To istny surrealizm! Bazar przy ursynowskim szpitalu
Dosłownie parę dni temu pisaliśmy o przeniesieniu w części dawnego bazarku „Na Dołku” pod mury Szpitala Południowego. To dość dziwna decyzja, tym bardziej że pod Szpitalem Południowym jest miejsc na 80 stoisk, czyli jakieś 2/3 obecnego stanu. Nie ma elektryczności, wody, toalet, itp.
Radny Antosiuk relacjonuje
Porównałem z pomocą drona wielkości bazarku Na Dołku i nowego targowiska przy Szpitalu Południowym. Póki co wygląda na to, że 3 razy więcej kupców zostało w starej lokalizacji. Ciekawi mnie tylko czy wokół nowego miejsca też będzie taki bałagan jak na pętli. Na ten moment wygląda ono schludniej, ale i liczba klientów jest znacznie mniejsza. Szkoda tylko, że na tych przepychankach między kupcami i na bierności władz miasta wobec bałaganu przy targowiskach tracimy my wszyscy.
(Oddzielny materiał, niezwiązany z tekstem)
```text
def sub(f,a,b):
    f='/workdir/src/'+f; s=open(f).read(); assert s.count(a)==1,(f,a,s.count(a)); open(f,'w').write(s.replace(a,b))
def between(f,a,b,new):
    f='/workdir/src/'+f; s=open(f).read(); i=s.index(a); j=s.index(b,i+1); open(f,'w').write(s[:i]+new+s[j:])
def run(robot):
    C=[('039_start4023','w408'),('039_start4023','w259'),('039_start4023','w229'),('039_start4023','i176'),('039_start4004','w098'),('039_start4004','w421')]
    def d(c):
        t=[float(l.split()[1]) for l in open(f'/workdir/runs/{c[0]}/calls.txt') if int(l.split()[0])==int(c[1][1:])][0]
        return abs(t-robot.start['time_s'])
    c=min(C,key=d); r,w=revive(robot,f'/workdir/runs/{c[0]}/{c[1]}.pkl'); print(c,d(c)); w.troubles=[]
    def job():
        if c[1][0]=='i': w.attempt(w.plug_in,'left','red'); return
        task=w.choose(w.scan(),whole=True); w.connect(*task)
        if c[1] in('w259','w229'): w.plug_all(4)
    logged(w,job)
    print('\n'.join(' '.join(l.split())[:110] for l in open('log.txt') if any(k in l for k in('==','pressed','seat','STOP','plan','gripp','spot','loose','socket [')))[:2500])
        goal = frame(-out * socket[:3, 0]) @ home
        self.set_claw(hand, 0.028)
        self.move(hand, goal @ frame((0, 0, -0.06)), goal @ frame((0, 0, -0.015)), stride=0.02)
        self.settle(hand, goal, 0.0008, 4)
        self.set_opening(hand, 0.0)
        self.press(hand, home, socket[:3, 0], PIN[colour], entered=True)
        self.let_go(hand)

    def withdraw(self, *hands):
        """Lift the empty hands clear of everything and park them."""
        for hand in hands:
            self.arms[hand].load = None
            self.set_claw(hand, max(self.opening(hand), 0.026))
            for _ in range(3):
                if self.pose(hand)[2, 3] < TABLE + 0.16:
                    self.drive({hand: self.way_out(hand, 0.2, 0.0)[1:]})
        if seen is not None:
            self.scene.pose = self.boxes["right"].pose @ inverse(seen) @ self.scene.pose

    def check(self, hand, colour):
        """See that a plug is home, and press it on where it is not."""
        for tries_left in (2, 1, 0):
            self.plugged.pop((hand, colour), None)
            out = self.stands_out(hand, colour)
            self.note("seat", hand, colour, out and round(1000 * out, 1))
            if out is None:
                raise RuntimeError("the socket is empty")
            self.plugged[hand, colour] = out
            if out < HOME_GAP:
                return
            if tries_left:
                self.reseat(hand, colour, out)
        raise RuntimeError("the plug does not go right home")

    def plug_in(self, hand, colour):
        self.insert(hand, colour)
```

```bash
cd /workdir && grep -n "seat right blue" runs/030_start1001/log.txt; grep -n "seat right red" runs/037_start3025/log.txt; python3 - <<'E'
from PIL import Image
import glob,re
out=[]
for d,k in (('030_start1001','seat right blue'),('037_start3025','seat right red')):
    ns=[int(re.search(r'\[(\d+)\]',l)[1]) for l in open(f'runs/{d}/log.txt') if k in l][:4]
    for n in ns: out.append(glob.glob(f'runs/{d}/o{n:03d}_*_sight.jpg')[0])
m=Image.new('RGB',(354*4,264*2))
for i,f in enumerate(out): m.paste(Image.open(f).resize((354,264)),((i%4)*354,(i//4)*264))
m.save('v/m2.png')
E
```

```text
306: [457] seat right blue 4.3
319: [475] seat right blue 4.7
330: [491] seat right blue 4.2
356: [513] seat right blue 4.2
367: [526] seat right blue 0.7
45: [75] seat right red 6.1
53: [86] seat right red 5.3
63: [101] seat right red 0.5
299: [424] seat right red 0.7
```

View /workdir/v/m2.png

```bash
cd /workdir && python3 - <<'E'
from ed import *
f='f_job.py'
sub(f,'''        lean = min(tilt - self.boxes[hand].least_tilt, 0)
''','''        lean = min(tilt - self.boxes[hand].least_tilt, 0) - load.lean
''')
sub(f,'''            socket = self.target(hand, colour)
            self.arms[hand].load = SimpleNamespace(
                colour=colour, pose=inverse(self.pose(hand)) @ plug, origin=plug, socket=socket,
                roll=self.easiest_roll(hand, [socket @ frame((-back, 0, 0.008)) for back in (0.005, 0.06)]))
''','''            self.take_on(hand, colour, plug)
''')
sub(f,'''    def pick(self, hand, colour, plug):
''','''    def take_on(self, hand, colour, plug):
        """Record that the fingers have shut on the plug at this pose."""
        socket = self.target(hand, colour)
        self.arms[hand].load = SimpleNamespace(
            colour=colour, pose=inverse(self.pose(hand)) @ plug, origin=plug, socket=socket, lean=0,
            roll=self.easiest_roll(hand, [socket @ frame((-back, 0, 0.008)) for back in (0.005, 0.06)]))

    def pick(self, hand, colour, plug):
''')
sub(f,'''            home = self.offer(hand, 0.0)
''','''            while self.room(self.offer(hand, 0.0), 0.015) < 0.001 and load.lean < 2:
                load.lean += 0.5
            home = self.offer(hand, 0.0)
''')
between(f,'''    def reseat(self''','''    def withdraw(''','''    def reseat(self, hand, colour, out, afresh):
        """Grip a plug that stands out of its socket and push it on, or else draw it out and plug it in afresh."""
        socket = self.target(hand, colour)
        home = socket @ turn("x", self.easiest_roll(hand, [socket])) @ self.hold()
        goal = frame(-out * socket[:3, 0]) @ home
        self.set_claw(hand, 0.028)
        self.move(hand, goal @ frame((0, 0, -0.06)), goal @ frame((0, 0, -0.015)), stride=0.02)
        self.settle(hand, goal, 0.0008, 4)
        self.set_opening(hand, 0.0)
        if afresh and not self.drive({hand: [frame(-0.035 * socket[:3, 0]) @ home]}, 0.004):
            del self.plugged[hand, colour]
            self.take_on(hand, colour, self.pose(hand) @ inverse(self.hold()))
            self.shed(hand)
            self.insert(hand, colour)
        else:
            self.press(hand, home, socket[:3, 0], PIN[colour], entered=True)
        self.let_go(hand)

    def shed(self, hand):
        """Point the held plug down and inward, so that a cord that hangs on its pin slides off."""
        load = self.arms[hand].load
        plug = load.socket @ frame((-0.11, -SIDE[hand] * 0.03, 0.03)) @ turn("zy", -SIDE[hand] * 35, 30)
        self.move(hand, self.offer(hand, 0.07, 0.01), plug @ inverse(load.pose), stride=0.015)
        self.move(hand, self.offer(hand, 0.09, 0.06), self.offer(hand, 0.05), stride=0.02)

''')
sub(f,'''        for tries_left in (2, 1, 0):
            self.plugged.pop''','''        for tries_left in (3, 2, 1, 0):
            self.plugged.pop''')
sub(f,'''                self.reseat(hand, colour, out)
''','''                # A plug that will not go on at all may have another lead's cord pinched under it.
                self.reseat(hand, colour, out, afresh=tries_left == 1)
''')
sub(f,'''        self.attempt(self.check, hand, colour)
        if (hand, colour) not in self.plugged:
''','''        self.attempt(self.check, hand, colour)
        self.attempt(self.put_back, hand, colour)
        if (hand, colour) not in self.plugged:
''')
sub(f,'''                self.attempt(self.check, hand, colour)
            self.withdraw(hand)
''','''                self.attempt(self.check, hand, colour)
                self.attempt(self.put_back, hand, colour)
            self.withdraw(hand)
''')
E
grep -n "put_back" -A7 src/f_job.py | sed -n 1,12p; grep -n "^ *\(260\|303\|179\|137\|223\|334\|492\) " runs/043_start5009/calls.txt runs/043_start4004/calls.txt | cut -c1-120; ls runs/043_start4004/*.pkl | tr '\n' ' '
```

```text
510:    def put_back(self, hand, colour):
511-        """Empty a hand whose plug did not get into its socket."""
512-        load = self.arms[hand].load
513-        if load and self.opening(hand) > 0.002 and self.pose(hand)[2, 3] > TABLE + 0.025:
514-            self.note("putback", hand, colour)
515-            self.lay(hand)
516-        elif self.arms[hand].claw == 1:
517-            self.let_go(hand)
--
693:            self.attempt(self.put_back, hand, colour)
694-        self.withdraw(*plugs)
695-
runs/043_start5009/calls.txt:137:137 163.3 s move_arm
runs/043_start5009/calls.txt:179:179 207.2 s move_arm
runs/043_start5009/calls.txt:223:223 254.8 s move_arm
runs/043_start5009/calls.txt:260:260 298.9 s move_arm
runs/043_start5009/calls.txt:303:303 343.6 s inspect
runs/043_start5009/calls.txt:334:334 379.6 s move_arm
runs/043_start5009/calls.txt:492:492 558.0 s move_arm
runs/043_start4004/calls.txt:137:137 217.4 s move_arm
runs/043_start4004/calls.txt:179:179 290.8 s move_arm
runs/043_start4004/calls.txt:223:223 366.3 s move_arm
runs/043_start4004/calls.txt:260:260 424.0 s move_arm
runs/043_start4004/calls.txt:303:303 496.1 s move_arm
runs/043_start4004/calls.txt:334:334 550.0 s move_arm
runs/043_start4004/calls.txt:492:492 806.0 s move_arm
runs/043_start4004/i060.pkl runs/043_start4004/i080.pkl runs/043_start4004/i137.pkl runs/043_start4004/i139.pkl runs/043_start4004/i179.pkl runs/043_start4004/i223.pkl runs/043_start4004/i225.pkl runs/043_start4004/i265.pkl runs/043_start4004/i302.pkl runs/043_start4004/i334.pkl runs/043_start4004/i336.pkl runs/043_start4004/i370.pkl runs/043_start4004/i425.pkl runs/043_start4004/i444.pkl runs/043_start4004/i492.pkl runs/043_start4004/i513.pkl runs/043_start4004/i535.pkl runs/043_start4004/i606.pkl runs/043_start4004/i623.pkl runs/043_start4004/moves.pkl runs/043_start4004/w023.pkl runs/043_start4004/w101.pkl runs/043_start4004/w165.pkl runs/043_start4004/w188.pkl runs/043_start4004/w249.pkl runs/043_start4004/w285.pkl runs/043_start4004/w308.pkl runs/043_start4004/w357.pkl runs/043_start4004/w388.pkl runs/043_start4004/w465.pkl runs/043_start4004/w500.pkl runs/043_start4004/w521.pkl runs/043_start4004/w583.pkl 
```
Pod Szpitalem Południowym już drugi tydzień funkcjonuje bazarek założony przez kupców skonfliktowanych z Piotrem Karczewskim. Porównałem wielkość obu bazarków za pomocą drona. Póki co bazarek „Na Dołku” w zasadzie nie zmniejszył się, a nowe targowisko jest 3-4 razy mniejsze.
Jednocześnie wczoraj dotarła do nas informacja, że radny Piotr Karczewski, który przejął bazarek „Na Dołku” zrezygnował z mandatu radnego, aby uniknąć konfliktu interesów. Czy nowy właściciel uporządkuje teren wokół dawnej pętli autobusowej? Szczerze wątpię.